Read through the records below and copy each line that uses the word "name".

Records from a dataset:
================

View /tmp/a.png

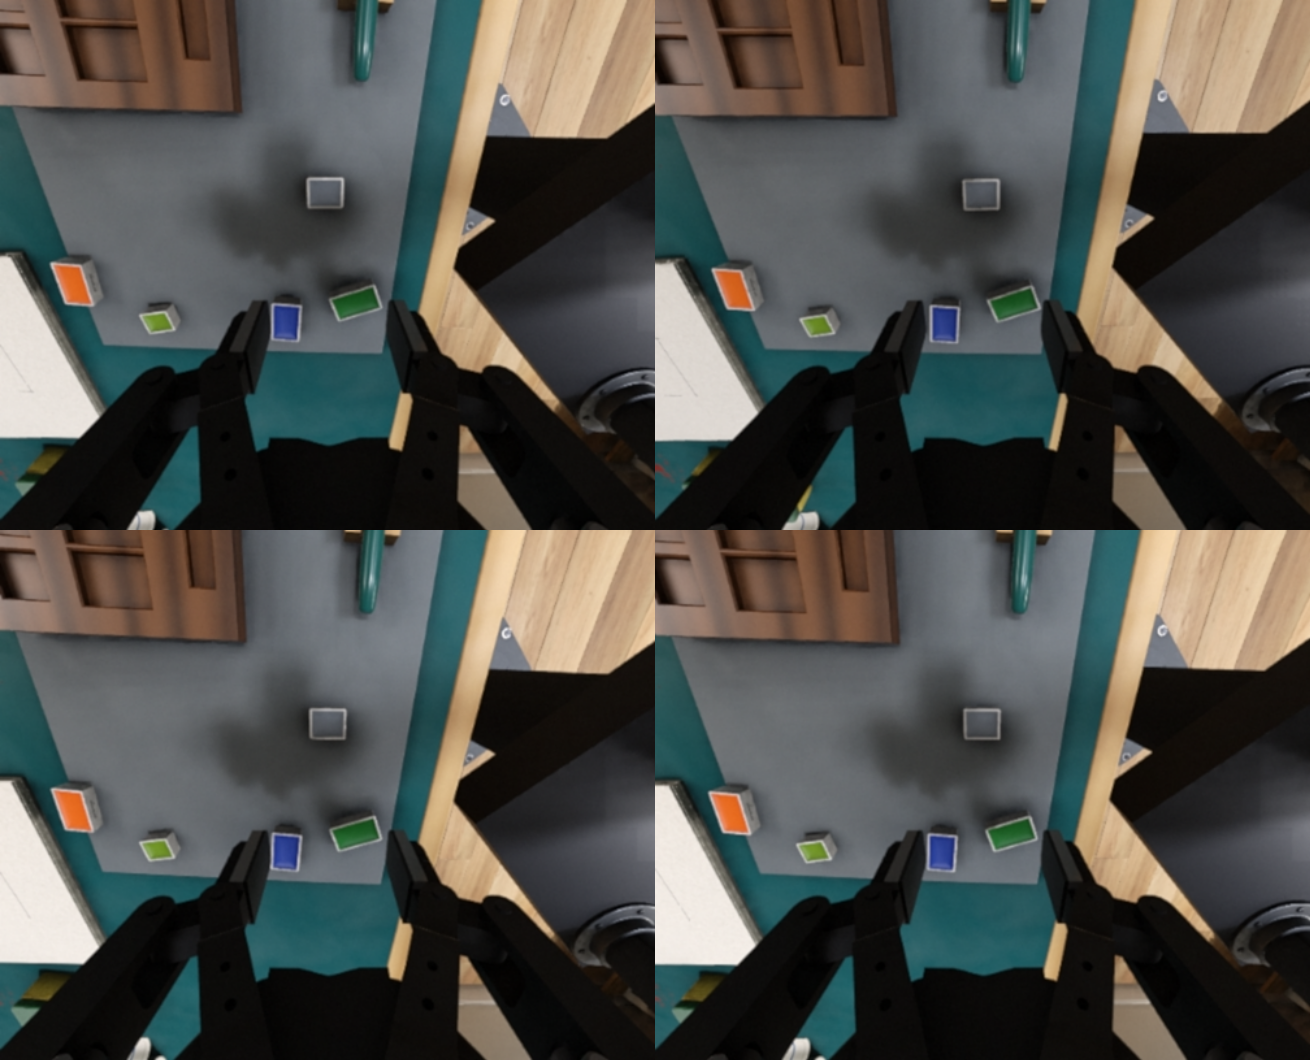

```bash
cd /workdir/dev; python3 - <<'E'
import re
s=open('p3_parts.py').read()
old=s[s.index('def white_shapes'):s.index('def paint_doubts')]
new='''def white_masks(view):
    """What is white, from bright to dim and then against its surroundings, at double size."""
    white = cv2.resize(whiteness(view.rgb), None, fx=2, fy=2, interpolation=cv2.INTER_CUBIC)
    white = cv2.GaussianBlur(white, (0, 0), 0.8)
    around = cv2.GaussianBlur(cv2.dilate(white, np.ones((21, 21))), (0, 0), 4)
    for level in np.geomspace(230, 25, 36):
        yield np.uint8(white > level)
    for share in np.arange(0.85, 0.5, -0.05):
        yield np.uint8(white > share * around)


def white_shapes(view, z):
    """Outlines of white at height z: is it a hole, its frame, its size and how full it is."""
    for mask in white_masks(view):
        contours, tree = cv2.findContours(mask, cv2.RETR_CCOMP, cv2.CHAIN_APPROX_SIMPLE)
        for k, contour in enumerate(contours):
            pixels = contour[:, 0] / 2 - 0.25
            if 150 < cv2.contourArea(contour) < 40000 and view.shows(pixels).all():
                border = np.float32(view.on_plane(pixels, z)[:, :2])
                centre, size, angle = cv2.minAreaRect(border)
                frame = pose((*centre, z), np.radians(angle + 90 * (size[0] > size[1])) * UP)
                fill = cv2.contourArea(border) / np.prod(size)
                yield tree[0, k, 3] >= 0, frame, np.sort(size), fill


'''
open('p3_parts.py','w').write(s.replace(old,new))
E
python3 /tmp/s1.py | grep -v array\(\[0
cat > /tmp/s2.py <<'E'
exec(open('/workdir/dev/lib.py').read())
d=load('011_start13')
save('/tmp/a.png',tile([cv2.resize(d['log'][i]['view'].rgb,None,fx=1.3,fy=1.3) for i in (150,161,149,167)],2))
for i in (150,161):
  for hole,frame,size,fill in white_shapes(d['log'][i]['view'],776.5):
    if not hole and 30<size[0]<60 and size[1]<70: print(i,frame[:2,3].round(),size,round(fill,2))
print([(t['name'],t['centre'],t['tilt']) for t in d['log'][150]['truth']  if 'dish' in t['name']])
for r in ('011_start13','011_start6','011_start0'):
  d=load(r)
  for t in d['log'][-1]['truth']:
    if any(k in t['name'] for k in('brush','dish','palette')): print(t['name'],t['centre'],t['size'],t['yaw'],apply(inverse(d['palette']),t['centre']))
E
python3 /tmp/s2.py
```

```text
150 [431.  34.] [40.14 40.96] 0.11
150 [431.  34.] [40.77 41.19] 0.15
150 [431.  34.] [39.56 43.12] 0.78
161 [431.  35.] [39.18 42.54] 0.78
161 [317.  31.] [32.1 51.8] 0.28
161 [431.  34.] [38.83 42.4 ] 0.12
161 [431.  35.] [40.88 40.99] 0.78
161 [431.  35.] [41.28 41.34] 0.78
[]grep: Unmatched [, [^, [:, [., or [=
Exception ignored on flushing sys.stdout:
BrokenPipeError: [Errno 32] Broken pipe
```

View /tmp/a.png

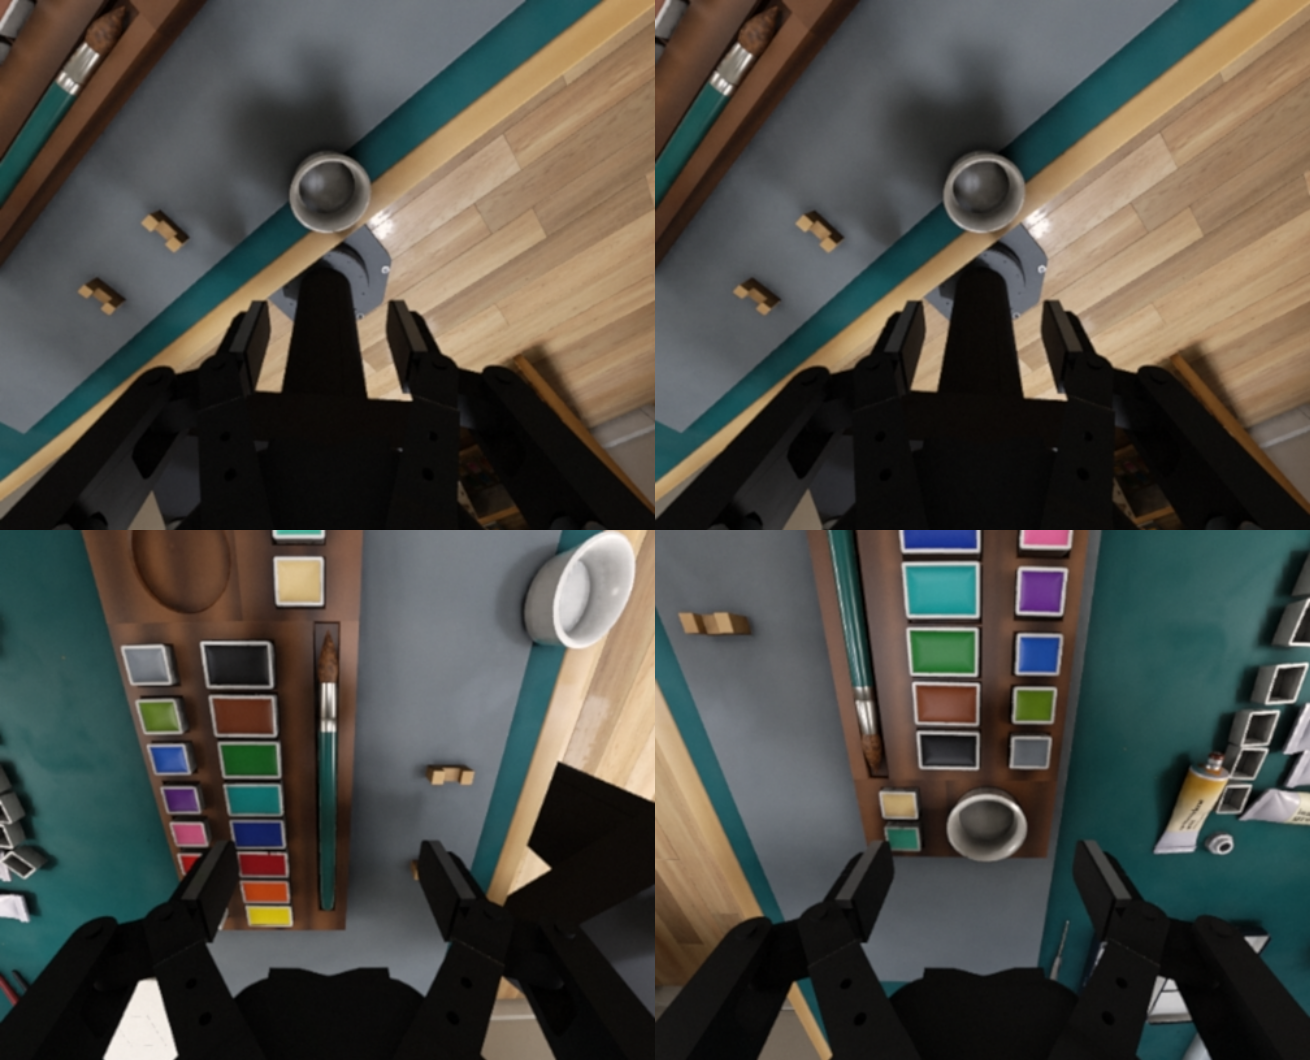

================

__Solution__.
print([(t['name'],t['centre'],t['tilt']) for t in d['log'][150]['truth']  if 'dish' in t['name']])
    if any(k in t['name'] for k in('brush','dish','palette')): print(t['name'],t['centre'],t['size'],t['yaw'],apply(inverse(d['palette']),t['centre']))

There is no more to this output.